Gender: None specified
Points: 1036
Reviews: 6
Sat Oct 29, 2011 2:44 am
spyritsentry says...



I am an abomination, I am a killer. I don't understand why I'm this way I just have to kill, and kill. The urges don't stop even as I watch my victim squirm as if she's a fish wriggling around on land. Her head bounces around in the sink, pounding against the dark wooden slab locked around her neck. The cuffs around her wrist strain the steal bars that hold her arms high against the red brick wall. I could hear the agonizing sound of her frail shoulder popping out of its needed place, she began to struggle more. The sight of her losing life in front of me gave me pleasure.
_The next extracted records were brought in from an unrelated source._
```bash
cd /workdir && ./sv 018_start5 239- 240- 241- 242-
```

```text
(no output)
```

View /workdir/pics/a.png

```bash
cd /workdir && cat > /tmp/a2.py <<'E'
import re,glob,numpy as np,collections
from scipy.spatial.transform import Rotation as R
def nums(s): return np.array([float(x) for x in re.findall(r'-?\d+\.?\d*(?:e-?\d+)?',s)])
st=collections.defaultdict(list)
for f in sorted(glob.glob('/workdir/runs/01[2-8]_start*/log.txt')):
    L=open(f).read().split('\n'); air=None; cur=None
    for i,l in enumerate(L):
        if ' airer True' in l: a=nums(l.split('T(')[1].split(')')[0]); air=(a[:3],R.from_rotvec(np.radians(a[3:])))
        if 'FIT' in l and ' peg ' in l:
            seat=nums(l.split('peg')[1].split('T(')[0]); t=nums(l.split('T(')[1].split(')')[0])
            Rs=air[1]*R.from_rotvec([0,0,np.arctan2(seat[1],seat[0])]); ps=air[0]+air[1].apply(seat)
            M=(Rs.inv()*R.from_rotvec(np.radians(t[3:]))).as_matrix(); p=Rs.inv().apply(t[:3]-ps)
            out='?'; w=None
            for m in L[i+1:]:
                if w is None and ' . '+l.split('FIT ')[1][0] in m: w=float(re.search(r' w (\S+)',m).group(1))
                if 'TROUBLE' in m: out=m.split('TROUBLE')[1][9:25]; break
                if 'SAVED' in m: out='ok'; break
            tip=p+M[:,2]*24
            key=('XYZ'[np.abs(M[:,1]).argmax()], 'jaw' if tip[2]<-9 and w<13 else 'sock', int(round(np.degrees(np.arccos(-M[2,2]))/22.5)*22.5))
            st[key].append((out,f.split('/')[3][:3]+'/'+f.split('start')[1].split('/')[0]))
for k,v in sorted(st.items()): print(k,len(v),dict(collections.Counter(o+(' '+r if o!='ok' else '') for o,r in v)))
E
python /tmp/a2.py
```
This pleasure was the greatest sensation I had ever felt, yet pain set into my soul, for I knew I was a monster of pure sin.
It wasn't much longer till her struggle slowed, then came to a silent stop. I stared at her for a several moments more and watched her muscles contract. My lips carved into a murders smile. Her life was absent, her suffering was done; My smile was for both. I slithered over to the body and unlocked the cuffs. The arms dropped like stones to the floor. I undid the lock for the wooden slab. The remaining body slid to the tile making a sound much like a crack.
Immediately after the sound was made, I could hear motion behind me. I turned my body with a snap in fear as though my sin had been discovered. I expected to see the police rush into me and sweep me away. Instead I saw my second victim lift her abdomen off the floor. She turned to me and then swiftly came to her feet and dashed to the opposite direction. I sprung after her and entered the next room of my chambers.
This room was cluttered with plastic bags, bottles, and bleach. The woman stood in the far left corner of the room, trapped and frightened. As her eyes caught sight of me entering the room she flattened her body against the wall.
“Leave me alone!” she shrieked at me as I paced toward her.
“Don't struggle miss.” I replied with an emotionless voice. I became with in arms reach and grabbed her shoulders. She screeched and drew her nails across my face. I stumbled back slightly as she cried
“Get away! Get away!” I rushed back into her this time wrapping my fingers around her tense throat. My arms crashed her to the ground as I put my body on top of hers. She swung her arms frantically around me. I tightened my killer grip to insure she wouldn't get air into her body.
“Don't struggle ma'am the more you struggle the more it hurts.” I said to her with strain on the end of my words as I thrust my weight on to her neck.
Her arms stopped flailing around my head and smacked the cold ground. I pulled my hands from her bruised skin and stood up hawking down at her. I sighed with the thought of the deed I had just finished. It was time now to hide the evidence of this happening; I grabbed a bottle of bleach.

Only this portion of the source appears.